The judge then directed the jury to continue its deliberations and the jury was left in the courtroom for this purpose. At 3:50 p.m. the jury returned a second verdict of robbery in the first degree. The jury was polled as to whether they had individually voted for this second verdict, and each juror answered "Yes."
The judge then ordered another poll, and asked each juror whether this second verdict was the one which they had voted for originally. Each juror answered "Yes." In response to a question put by the court as to whether the signing of the first verdict was a clerical error, the foreman replied "Yes." The court entered the new verdict conditionally, pending hearing of arguments on defense counsel's motion to set the verdict aside.
The prosecutor and the bailiff testified as to how they discovered that there was a mistake in the original verdict.
As the jury was leaving the courtroom and dispersing into the adjoining foyer after it had been discharged, the prosecutor asked one of the jurors, "How did you ever find second degree in this case?" The juror replied, "We didn't. We found first degree." Upon hearing this, the prosecutor told the bailiff to stop the jury and to have them reconvene in the courtroom, and notify the judge, defense attorney and defendant.

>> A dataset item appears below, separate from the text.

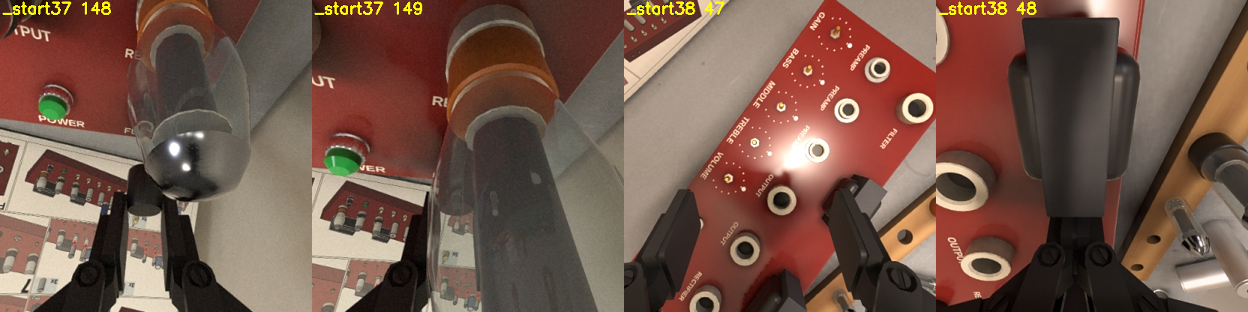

As the bailiff circulated among the jurors in the hallway outside the courtroom, he heard a juror remark to a couple of other ladies, "That wasn't our verdict. The Foreman just signed the wrong verdict." The bailiff motioned to the prosecutor and defense counsel and then left immediately to notify the judge.
On February 10, 1966, the court denied defense counsel's motion to set aside the second verdict. The court ruled that the second verdict was a correction of a clerical error made by the foreman and ordered the first verdict of robbery of second degree set aside, but only upon the condition that the first degree verdict be upheld on appeal. Defendant was then sentenced to prison for the term prescribed by law for the crime of robbery in the first degree. This sentence was made conditional. The court also sentenced defendant for the crime of robbery in the second degree, in the event the first degree verdict should be set aside.
The question thus presented is the validity of the second verdict.
 Section 1164 of the Penal Code provides as follows: "When the verdict given is such as the court may receive, the clerk, or if there is no clerk, the judge or justice, must record it in full upon the minutes, and if requested by any party must read it to the jury, and inquire of them whether it is their verdict. If any juror disagrees, the fact must be entered upon the minutes and the jury again sent out; but if no disagreement is expressed, the verdict is complete, and the jury must be discharged from the case."
The words of the statute are clear and unequivocal. Nonprejudicial departures from the procedure specified by the section have been sharply criticized but held not to constitute reversible error. (Witkin, Cal. Criminal Procedure (1963) § 532, p. 545.) The error here, however, was prejudicial for the jury rendered a verdict of first degree robbery after its second consideration. In effect, the issue of the degree of the crime charged was resubmitted to the jury, and such a procedure has been held to constitute reversible error. (See People v. Hughes, 171 Cal.App.2d 362, 369-370 [ 340 P.2d 679].)
In People v. Lee Yune Chong (1892) 94 Cal. 379 [29 P. 776], the court was faced with the following situation: The jury found the defendant guilty of murder; this verdict was declared and recorded; the jurors were discharged and left the courtroom; the jurors went downstairs to the clerk's office and sheriff's office and mingled with the spectators; after a short time, the judge made an order vacating the order discharging the jury and the order directing the verdict to be recorded; the jurors were again convened, instructed that their verdict was informal, and that they must amend it by finding the degree of crime; the jury retired and returned a verdict of murder in the first degree.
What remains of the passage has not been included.